“Beg pardon, sir,” said the coffee-set salesman, “did you make a choice?”

“Oh, shoot along the Queen Anne,” I said; and with the word “queen” something caught me.

“What name, sir?” said the salesman.

“Cleopatra,” I said, for I had it; and I got under way without worry over the impression I was leaving behind me. For now I had placed Miss Wellington of Denver, and I knew why I was familiar with her voice, with her hands, with her figure, and also why her face was a surprise to me. For she was Cleopatra, my ci-devant partner of the dances at the Flamingo Feather where I was ostensibly “Beets”, the safe blower in a hired Erasmus get-up, and she was mate to a lightly built Magellanic gent, who sopped up rather too much that evening and yet had proved nimble as any on the getaway.

I was absolutely sure of her; but she didn’t suspect me. I had been all swaddled in robes and cowls that night, you remember. Of course she’d heard my voice then, but she couldn’t have recognized it from anything I’d muttered at Caldon’s. I’m one of those mute buyers. So here I was, trailing her down Michigan Boulevard and wondering what in salvation to do.

From a Puritanical point of view, I had one plain duty; for I couldn’t feel the slightest doubt that Cleopatra there a few steps in front of me—present alias Miss Wellington of Denver—had never obtained that dangerous twenty in change. If she had just participated in any financial transaction at Field’s, I felt that Marshall III might just as well mark himself down twenty dollars or forty (or some higher multiple of twenty) on the total loss page of the day’s doings.

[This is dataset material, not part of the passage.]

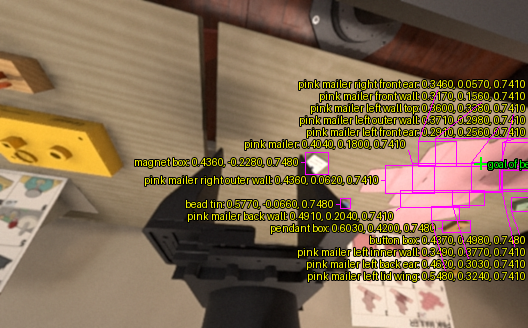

Unquestionably I should, by all rules of citizenship, hand her over to the traffic officer at the approaching corner and ask him to blow his whistle to call the wagon.

On the other hand, my acquaintance with Cleopatra which now put me in position to suspect her (of course suspect doesn’t half say it) had been gained under circumstances which any one would call privileged. The whole fact of my presence at that dance was under a sort of sporting condition; and I couldn’t forget how this girl, herself, had held on to my wrist, warning me and keeping me out of trouble.

I actually owed something to her; but that wasn’t what I was thinking of, as I followed her. I was watching what a wallop she was as she went down the boulevard; much the neatest one in sight. She was rather small, I’ve said; and trim; wonderfully turned, she was, and dressed in plain, tailored things which always look the best, I think. I almost collided with a couple of my friends—girls—from up the Drive and around on Astor. We nearly crashed because they were looking, too. Everybody was gazing, at least a bit, at Miss Wellington; yet she wasn’t endeavoring at all to attract attention. Quite the opposite. She simply couldn’t help it.

She had me heeling her, therefore, without the least actual idea of handing her over to any one; but also without any intention of letting her go. For here I’d found her, after all that world of Jerry’s and of the Flamingo Feather had vanished into air.